After all, the Ivy assassins had been executing their signature dishes (hearty, yet lean; simple, yet exciting) for willing victims for so long that they were Duner's. Well, the Dish is happy to report that the Ivy hotspot has a new hit man in the kitchen-- and he appears to be just as dangerous.

"My goal is to make it the place to eat," says the new chef, 24-year-old Mark Otis, who took over the stove knobs in June and declares, "If you come to Charlottesville, you eat at Duner's."

Otis has the brash confidence you'd expect from a 24-year old, but he also respects his elders. "Cathy and Haden were really good cooks," he says. "I'm refining what they did here, not changing it."

Otis, who got his start as a line cook at the Blue Moon Diner, is a graduate of the New England Culinary Institute. He also did an externship in Italy before returning to work in the kitchen at Palladio, the trattoria-style Italian restaurant in Barboursville.

"We serve food you can't really get in Charlottesville," says Otis of Duner's, "classic stuff like sweetbreads, calves liver, or short ribs, maybe a piece of fish served with a perfect, simple butter sauce. Things that take an element of care, that chefs really need to learn to prepare well, but that have been a around for a hundred years. It's hard to get classic cooking like that in Charlottesville."

Of course, it's teamwork that makes a kitchen work. And even a lone assassin like Otis needs an accomplice. Enter Laura Walke, Duner's sous chef. The 21-year old has been cooking at various places in town since she was 14. In fact, she worked across the street from Otis at the Bluebird Café when he was working at the Blue Moon. "She's dynamite," says Duner's manager Christina Webster.

Naturally, Dish wondered if the Berrys were taking out victims in Crozet the way they did in Ivy. Unfortunately, Dish couldn't reach the couple before press time. Maybe the Three Notch'd is just too busy for them to answer the phone!

Soup d'etat

Closer to home, Dish has learned that Revolutionary Soup on the Downtown Mall has traded ladles. The bloodless coup (or should it be brothless?) was orchestrated in late October by new owners Will Richey and Josh Zanoff and previous owner Alison Campbell.

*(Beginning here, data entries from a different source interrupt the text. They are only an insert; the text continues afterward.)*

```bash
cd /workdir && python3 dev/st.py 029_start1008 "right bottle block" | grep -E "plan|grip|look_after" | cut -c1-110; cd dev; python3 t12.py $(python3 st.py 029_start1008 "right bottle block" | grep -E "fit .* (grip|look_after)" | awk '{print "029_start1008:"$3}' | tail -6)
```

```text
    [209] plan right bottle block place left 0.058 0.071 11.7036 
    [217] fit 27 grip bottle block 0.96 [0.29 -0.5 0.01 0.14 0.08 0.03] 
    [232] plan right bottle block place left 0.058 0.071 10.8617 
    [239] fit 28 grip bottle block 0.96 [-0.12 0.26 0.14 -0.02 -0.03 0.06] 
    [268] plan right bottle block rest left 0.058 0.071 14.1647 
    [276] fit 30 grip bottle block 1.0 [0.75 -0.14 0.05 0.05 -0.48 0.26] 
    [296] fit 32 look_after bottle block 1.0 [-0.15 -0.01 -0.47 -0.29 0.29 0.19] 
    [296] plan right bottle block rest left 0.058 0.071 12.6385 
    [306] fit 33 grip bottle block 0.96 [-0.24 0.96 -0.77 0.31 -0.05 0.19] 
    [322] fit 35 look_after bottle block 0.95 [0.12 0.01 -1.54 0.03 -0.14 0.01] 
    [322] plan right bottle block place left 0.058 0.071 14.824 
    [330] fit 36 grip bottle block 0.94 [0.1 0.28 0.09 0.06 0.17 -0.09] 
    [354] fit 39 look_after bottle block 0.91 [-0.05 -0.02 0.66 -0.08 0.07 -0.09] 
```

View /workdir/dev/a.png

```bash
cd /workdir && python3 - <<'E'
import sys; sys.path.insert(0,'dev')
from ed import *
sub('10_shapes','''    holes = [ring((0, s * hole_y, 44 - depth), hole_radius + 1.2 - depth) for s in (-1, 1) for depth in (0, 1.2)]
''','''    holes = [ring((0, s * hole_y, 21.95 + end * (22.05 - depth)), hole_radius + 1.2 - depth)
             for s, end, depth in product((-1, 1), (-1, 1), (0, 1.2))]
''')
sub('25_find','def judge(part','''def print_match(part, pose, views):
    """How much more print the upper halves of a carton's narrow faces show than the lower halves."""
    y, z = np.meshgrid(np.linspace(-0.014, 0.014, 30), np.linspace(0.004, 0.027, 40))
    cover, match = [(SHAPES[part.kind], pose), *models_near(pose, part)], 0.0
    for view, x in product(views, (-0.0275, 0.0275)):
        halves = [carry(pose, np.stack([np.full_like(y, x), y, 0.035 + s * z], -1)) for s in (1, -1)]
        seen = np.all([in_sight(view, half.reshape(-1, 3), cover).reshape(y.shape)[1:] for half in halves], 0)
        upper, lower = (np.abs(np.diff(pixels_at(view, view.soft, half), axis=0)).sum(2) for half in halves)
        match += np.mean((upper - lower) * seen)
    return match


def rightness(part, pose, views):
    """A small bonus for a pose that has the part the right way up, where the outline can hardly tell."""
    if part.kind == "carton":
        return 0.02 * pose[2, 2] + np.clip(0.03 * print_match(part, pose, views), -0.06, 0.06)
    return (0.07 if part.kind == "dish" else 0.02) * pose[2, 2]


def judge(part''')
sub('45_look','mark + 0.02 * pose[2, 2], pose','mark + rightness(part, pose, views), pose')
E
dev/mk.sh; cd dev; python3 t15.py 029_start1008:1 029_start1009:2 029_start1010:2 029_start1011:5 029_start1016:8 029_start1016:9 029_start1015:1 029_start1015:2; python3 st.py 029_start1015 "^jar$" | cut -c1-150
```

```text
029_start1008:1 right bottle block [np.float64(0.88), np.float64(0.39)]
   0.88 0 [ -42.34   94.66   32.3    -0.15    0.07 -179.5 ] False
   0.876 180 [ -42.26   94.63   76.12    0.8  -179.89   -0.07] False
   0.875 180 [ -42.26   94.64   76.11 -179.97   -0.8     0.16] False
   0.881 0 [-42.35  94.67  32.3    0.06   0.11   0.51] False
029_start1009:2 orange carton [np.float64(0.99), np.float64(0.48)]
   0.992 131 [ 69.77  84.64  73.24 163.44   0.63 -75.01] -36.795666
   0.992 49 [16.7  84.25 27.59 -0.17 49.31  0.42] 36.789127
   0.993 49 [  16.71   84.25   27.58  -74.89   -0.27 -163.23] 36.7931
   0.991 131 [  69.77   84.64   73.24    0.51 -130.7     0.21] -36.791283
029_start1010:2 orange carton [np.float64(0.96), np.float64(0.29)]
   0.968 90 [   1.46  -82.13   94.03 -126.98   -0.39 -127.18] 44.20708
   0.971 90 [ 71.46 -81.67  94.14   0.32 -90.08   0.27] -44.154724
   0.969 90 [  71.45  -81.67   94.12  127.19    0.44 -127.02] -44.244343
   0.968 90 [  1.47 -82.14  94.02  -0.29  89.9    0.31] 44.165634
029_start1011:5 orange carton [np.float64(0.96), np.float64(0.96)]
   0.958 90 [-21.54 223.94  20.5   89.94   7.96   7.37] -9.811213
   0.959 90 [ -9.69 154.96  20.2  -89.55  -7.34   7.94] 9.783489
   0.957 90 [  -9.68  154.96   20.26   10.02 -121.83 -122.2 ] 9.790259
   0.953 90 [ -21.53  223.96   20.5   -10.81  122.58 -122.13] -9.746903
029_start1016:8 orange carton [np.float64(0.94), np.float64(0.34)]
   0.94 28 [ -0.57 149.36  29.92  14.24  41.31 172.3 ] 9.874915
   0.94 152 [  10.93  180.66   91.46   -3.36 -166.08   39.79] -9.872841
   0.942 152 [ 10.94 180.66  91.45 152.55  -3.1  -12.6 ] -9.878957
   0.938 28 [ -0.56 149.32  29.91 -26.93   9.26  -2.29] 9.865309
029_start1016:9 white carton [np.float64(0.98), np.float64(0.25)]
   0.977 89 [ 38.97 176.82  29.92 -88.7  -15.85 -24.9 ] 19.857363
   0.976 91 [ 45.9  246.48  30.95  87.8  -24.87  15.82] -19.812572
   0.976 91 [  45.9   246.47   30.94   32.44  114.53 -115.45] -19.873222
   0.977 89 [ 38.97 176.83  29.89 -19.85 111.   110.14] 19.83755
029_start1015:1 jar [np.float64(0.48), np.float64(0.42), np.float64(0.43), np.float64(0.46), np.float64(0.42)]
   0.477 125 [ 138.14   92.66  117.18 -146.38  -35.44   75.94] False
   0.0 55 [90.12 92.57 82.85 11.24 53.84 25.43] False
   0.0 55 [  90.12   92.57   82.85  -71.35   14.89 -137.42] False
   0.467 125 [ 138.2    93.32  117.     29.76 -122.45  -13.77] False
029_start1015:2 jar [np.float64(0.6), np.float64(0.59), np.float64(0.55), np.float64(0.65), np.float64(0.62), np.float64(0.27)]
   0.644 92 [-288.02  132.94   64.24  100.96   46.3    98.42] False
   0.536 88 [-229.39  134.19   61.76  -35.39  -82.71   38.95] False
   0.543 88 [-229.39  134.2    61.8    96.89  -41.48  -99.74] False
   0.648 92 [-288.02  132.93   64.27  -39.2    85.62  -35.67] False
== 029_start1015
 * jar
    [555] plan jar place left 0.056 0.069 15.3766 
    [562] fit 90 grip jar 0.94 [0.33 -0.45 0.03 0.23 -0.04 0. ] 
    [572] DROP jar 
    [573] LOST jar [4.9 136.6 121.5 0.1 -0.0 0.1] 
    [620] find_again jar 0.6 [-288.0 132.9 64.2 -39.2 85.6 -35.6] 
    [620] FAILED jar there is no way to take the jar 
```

Richey says he and Zanoff had wanted to buy a restaurant in town for a long time. Over the summer, they came close to closing on one, but that deal fell through at the last minute. Though they come from gourmet backgrounds (Richey is the former wine guy at E'toile, and Zanoff is a graduate of the New England Culinary Institute), when the opportunity to buy Rev Soup came up, they jumped at it.

"It wasn't what we had been looking for," says Richey, "but we saw that the place had a lot of potential."

Richey and Zanoff plan to do a lot more retail, as the racks of gourmet chips that replaced the lower-level seating attest, but don't worry-- they also want to keep offering tasty, affordable soup and sandwiches.


There's a changing of the guard at Duner's (above) and Three Notch'd.